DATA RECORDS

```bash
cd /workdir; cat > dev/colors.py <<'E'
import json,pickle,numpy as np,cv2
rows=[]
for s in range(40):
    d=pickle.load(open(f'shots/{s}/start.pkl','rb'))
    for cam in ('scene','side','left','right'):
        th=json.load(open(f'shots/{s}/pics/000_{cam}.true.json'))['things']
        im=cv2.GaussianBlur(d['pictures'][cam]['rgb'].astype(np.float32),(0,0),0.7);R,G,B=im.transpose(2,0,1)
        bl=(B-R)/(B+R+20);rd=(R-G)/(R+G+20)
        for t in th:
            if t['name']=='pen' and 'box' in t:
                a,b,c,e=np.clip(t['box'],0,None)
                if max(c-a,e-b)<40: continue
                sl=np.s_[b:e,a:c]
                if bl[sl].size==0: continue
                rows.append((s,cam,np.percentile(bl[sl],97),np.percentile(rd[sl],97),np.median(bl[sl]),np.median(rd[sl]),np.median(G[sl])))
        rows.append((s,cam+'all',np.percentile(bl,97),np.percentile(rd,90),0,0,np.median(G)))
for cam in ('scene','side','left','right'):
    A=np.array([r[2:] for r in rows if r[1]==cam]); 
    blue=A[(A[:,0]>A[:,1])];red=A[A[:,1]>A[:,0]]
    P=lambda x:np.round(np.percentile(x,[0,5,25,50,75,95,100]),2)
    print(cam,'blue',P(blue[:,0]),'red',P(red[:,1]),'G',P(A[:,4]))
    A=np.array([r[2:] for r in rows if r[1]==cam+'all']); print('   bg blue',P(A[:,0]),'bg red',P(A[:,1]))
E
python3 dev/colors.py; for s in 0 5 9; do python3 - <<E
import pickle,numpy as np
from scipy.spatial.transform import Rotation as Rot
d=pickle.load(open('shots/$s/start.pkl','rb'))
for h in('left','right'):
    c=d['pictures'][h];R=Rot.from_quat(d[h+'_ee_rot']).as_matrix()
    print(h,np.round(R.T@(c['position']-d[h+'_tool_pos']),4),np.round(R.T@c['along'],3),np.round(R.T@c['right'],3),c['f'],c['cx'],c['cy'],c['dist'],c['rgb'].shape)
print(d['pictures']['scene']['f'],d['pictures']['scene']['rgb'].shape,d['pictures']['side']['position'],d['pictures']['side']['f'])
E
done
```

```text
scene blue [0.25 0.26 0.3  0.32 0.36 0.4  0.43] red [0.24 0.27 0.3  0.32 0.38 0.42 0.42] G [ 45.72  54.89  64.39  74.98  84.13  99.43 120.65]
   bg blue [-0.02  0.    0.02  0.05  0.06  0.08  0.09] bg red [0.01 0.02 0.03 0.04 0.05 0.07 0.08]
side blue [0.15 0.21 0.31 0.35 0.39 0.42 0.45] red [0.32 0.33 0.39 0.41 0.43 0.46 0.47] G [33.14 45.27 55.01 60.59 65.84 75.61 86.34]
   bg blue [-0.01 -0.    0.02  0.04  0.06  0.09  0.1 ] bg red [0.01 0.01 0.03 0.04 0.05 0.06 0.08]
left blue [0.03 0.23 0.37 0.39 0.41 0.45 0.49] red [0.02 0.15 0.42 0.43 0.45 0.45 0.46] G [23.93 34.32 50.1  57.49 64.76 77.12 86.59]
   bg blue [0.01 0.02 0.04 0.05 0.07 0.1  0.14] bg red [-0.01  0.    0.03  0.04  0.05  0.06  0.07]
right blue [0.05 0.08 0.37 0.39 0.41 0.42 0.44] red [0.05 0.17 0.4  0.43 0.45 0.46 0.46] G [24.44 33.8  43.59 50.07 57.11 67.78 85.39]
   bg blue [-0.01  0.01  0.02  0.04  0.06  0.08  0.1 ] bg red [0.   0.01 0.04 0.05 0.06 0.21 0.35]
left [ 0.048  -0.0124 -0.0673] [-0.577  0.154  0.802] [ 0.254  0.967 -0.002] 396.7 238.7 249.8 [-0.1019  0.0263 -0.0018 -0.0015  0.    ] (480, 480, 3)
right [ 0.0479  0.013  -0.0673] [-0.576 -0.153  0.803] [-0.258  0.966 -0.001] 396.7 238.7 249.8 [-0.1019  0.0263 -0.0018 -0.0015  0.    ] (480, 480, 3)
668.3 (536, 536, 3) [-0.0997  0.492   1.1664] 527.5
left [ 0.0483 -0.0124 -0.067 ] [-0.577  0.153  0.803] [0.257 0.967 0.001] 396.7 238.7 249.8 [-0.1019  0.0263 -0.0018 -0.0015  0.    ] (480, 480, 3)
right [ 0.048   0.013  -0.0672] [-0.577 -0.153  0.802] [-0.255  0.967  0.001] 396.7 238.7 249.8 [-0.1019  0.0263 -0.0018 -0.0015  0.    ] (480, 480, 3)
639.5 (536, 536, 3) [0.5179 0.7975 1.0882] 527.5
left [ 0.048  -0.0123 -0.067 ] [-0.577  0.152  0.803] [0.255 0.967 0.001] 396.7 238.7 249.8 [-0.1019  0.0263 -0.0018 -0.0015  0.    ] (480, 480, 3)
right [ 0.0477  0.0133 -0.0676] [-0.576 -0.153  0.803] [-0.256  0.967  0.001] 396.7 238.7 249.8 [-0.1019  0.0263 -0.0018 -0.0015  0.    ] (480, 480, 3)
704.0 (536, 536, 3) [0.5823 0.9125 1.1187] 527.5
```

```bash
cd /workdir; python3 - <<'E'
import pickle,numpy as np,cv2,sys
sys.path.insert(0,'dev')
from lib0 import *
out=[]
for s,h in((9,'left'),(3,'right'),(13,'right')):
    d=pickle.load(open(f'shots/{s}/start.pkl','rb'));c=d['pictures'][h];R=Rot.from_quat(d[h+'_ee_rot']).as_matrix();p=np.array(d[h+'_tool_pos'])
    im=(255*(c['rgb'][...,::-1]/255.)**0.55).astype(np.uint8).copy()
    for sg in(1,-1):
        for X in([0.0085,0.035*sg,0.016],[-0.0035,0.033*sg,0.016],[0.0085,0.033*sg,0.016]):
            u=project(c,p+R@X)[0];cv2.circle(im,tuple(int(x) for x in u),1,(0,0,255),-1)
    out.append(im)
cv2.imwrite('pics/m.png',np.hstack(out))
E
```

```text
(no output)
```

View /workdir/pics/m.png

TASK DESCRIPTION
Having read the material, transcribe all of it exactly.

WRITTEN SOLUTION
```bash
cd /workdir; cat > dev/colors.py <<'E'
import json,pickle,numpy as np,cv2
rows=[]
for s in range(40):
    d=pickle.load(open(f'shots/{s}/start.pkl','rb'))
    for cam in ('scene','side','left','right'):
        th=json.load(open(f'shots/{s}/pics/000_{cam}.true.json'))['things']
        im=cv2.GaussianBlur(d['pictures'][cam]['rgb'].astype(np.float32),(0,0),0.7);R,G,B=im.transpose(2,0,1)
        bl=(B-R)/(B+R+20);rd=(R-G)/(R+G+20)
        for t in th:
            if t['name']=='pen' and 'box' in t:
                a,b,c,e=np.clip(t['box'],0,None)
                if max(c-a,e-b)<40: continue
                sl=np.s_[b:e,a:c]
                if bl[sl].size==0: continue
                rows.append((s,cam,np.percentile(bl[sl],97),np.percentile(rd[sl],97),np.median(bl[sl]),np.median(rd[sl]),np.median(G[sl])))
        rows.append((s,cam+'all',np.percentile(bl,97),np.percentile(rd,90),0,0,np.median(G)))
for cam in ('scene','side','left','right'):
    A=np.array([r[2:] for r in rows if r[1]==cam]); 
    blue=A[(A[:,0]>A[:,1])];red=A[A[:,1]>A[:,0]]
    P=lambda x:np.round(np.percentile(x,[0,5,25,50,75,95,100]),2)
    print(cam,'blue',P(blue[:,0]),'red',P(red[:,1]),'G',P(A[:,4]))
    A=np.array([r[2:] for r in rows if r[1]==cam+'all']); print('   bg blue',P(A[:,0]),'bg red',P(A[:,1]))
E
python3 dev/colors.py; for s in 0 5 9; do python3 - <<E
import pickle,numpy as np
from scipy.spatial.transform import Rotation as Rot
d=pickle.load(open('shots/$s/start.pkl','rb'))
for h in('left','right'):
    c=d['pictures'][h];R=Rot.from_quat(d[h+'_ee_rot']).as_matrix()
    print(h,np.round(R.T@(c['position']-d[h+'_tool_pos']),4),np.round(R.T@c['along'],3),np.round(R.T@c['right'],3),c['f'],c['cx'],c['cy'],c['dist'],c['rgb'].shape)
print(d['pictures']['scene']['f'],d['pictures']['scene']['rgb'].shape,d['pictures']['side']['position'],d['pictures']['side']['f'])
E
done
```

```text
scene blue [0.25 0.26 0.3  0.32 0.36 0.4  0.43] red [0.24 0.27 0.3  0.32 0.38 0.42 0.42] G [ 45.72  54.89  64.39  74.98  84.13  99.43 120.65]
   bg blue [-0.02  0.    0.02  0.05  0.06  0.08  0.09] bg red [0.01 0.02 0.03 0.04 0.05 0.07 0.08]
side blue [0.15 0.21 0.31 0.35 0.39 0.42 0.45] red [0.32 0.33 0.39 0.41 0.43 0.46 0.47] G [33.14 45.27 55.01 60.59 65.84 75.61 86.34]
   bg blue [-0.01 -0.    0.02  0.04  0.06  0.09  0.1 ] bg red [0.01 0.01 0.03 0.04 0.05 0.06 0.08]
left blue [0.03 0.23 0.37 0.39 0.41 0.45 0.49] red [0.02 0.15 0.42 0.43 0.45 0.45 0.46] G [23.93 34.32 50.1  57.49 64.76 77.12 86.59]
   bg blue [0.01 0.02 0.04 0.05 0.07 0.1  0.14] bg red [-0.01  0.    0.03  0.04  0.05  0.06  0.07]
right blue [0.05 0.08 0.37 0.39 0.41 0.42 0.44] red [0.05 0.17 0.4  0.43 0.45 0.46 0.46] G [24.44 33.8  43.59 50.07 57.11 67.78 85.39]
   bg blue [-0.01  0.01  0.02  0.04  0.06  0.08  0.1 ] bg red [0.   0.01 0.04 0.05 0.06 0.21 0.35]
left [ 0.048  -0.0124 -0.0673] [-0.577  0.154  0.802] [ 0.254  0.967 -0.002] 396.7 238.7 249.8 [-0.1019  0.0263 -0.0018 -0.0015  0.    ] (480, 480, 3)
right [ 0.0479  0.013  -0.0673] [-0.576 -0.153  0.803] [-0.258  0.966 -0.001] 396.7 238.7 249.8 [-0.1019  0.0263 -0.0018 -0.0015  0.    ] (480, 480, 3)
668.3 (536, 536, 3) [-0.0997  0.492   1.1664] 527.5
left [ 0.0483 -0.0124 -0.067 ] [-0.577  0.153  0.803] [0.257 0.967 0.001] 396.7 238.7 249.8 [-0.1019  0.0263 -0.0018 -0.0015  0.    ] (480, 480, 3)
right [ 0.048   0.013  -0.0672] [-0.577 -0.153  0.802] [-0.255  0.967  0.001] 396.7 238.7 249.8 [-0.1019  0.0263 -0.0018 -0.0015  0.    ] (480, 480, 3)
639.5 (536, 536, 3) [0.5179 0.7975 1.0882] 527.5
left [ 0.048  -0.0123 -0.067 ] [-0.577  0.152  0.803] [0.255 0.967 0.001] 396.7 238.7 249.8 [-0.1019  0.0263 -0.0018 -0.0015  0.    ] (480, 480, 3)
right [ 0.0477  0.0133 -0.0676] [-0.576 -0.153  0.803] [-0.256  0.967  0.001] 396.7 238.7 249.8 [-0.1019  0.0263 -0.0018 -0.0015  0.    ] (480, 480, 3)
704.0 (536, 536, 3) [0.5823 0.9125 1.1187] 527.5
```

```bash
cd /workdir; python3 - <<'E'
import pickle,numpy as np,cv2,sys
sys.path.insert(0,'dev')
from lib0 import *
out=[]
for s,h in((9,'left'),(3,'right'),(13,'right')):
    d=pickle.load(open(f'shots/{s}/start.pkl','rb'));c=d['pictures'][h];R=Rot.from_quat(d[h+'_ee_rot']).as_matrix();p=np.array(d[h+'_tool_pos'])
    im=(255*(c['rgb'][...,::-1]/255.)**0.55).astype(np.uint8).copy()
    for sg in(1,-1):
        for X in([0.0085,0.035*sg,0.016],[-0.0035,0.033*sg,0.016],[0.0085,0.033*sg,0.016]):
            u=project(c,p+R@X)[0];cv2.circle(im,tuple(int(x) for x in u),1,(0,0,255),-1)
    out.append(im)
cv2.imwrite('pics/m.png',np.hstack(out))
E
```

```text
(no output)
```

View /workdir/pics/m.png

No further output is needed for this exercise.